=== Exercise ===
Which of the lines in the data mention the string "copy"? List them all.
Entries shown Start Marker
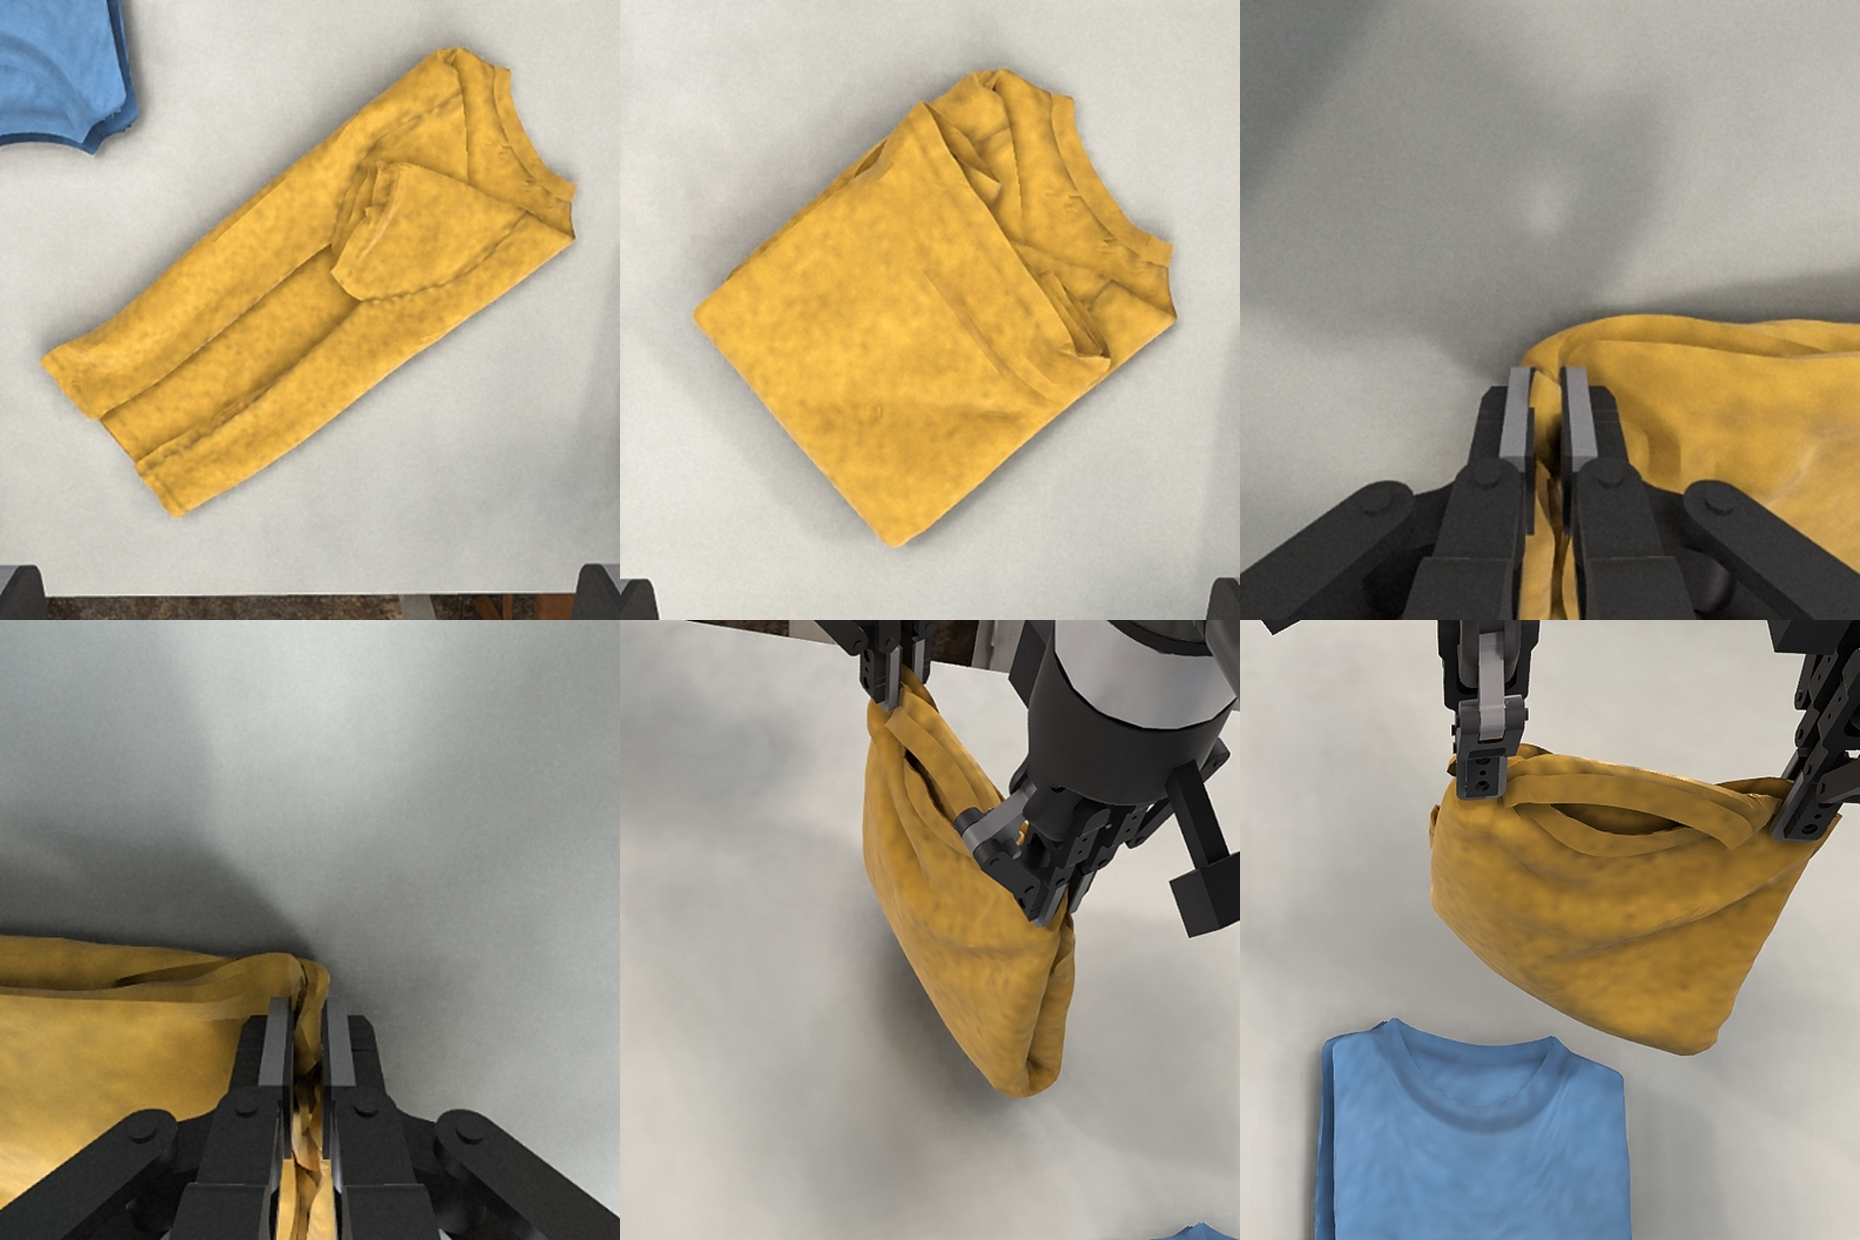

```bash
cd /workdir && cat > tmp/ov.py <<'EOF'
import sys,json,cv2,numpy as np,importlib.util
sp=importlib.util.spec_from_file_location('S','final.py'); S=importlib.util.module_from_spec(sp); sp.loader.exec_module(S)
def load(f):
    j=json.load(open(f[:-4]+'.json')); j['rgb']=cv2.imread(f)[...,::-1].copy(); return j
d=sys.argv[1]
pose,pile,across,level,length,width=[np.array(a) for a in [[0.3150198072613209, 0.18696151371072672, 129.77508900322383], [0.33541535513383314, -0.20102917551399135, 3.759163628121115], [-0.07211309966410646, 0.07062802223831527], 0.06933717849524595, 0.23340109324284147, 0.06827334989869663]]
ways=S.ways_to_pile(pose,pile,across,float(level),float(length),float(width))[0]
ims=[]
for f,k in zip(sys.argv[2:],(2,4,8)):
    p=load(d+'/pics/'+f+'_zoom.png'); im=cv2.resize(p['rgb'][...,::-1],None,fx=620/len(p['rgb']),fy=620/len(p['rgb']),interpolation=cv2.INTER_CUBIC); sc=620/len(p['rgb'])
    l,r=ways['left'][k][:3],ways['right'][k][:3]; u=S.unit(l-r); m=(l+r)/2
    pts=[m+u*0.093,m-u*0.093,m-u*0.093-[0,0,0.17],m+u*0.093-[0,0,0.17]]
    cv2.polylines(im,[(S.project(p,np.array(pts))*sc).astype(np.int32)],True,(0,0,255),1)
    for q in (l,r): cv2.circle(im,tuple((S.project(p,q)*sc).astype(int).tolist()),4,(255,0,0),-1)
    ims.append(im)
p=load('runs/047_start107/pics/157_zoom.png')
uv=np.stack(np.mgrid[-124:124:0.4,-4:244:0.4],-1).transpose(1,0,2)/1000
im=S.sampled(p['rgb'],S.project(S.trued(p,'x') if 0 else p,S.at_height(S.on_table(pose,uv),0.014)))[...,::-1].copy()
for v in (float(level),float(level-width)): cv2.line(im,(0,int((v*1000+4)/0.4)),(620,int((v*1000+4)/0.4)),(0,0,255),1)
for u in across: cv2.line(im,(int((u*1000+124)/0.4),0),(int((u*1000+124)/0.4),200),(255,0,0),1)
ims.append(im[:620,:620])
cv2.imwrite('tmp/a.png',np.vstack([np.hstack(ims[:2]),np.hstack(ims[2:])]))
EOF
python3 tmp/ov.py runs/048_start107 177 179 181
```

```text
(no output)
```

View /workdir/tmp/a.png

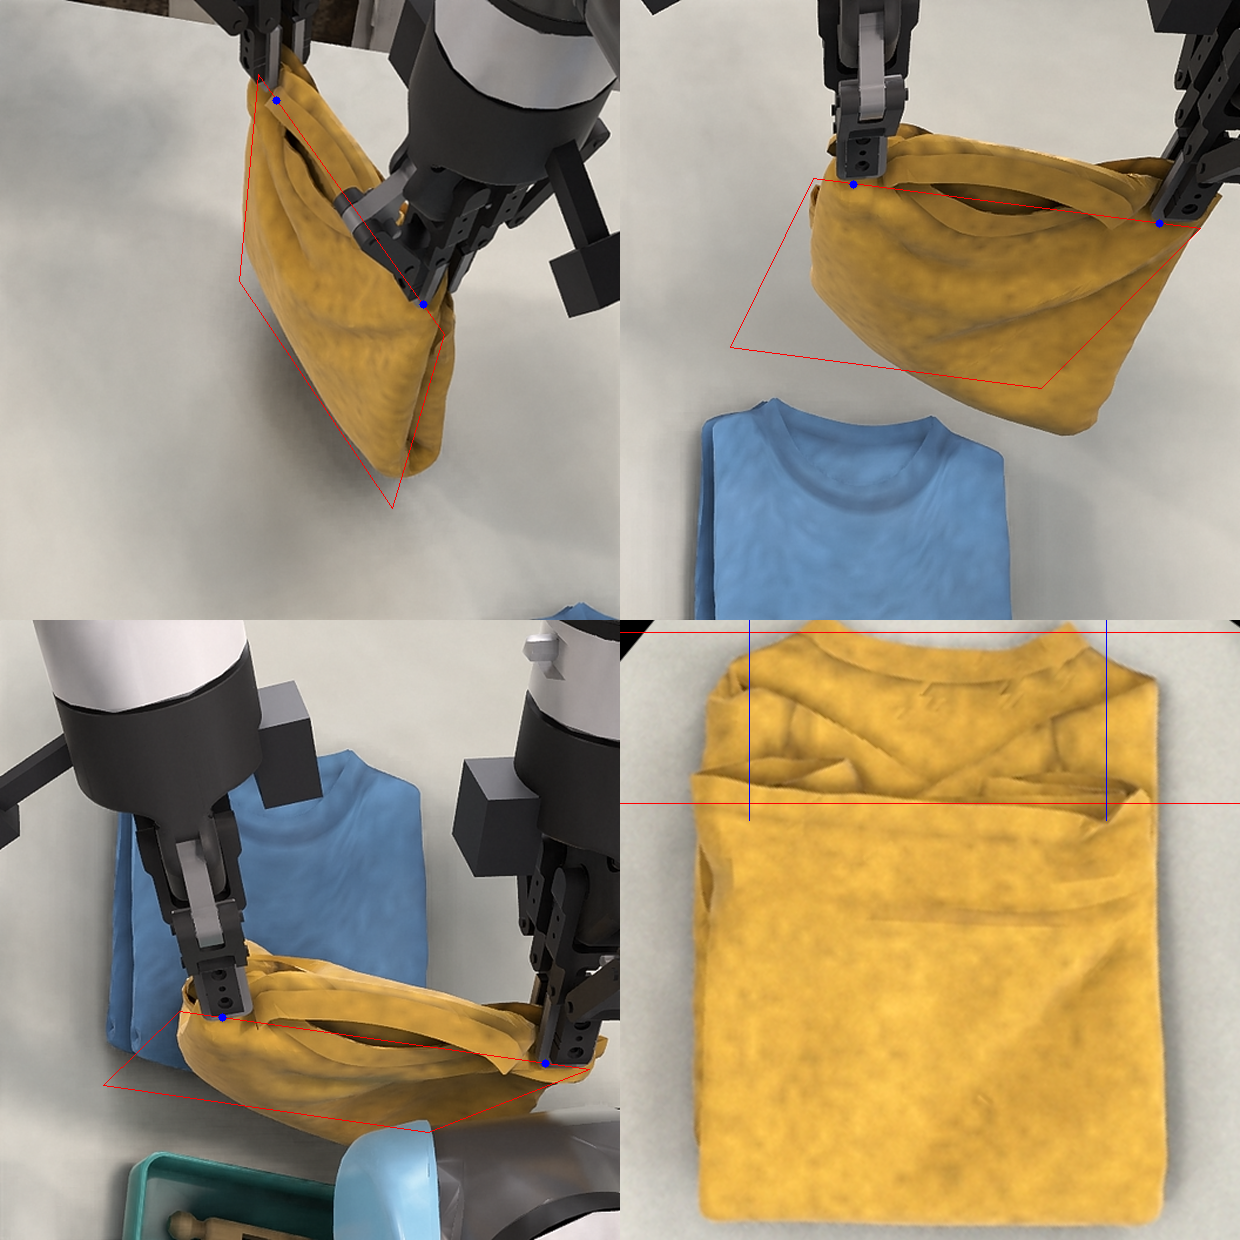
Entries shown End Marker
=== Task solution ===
    j=json.load(open(f[:-4]+'.json')); j['rgb']=cv2.imread(f)[...,::-1].copy(); return j
im=S.sampled(p['rgb'],S.project(S.trued(p,'x') if 0 else p,S.at_height(S.on_table(pose,uv),0.014)))[...,::-1].copy()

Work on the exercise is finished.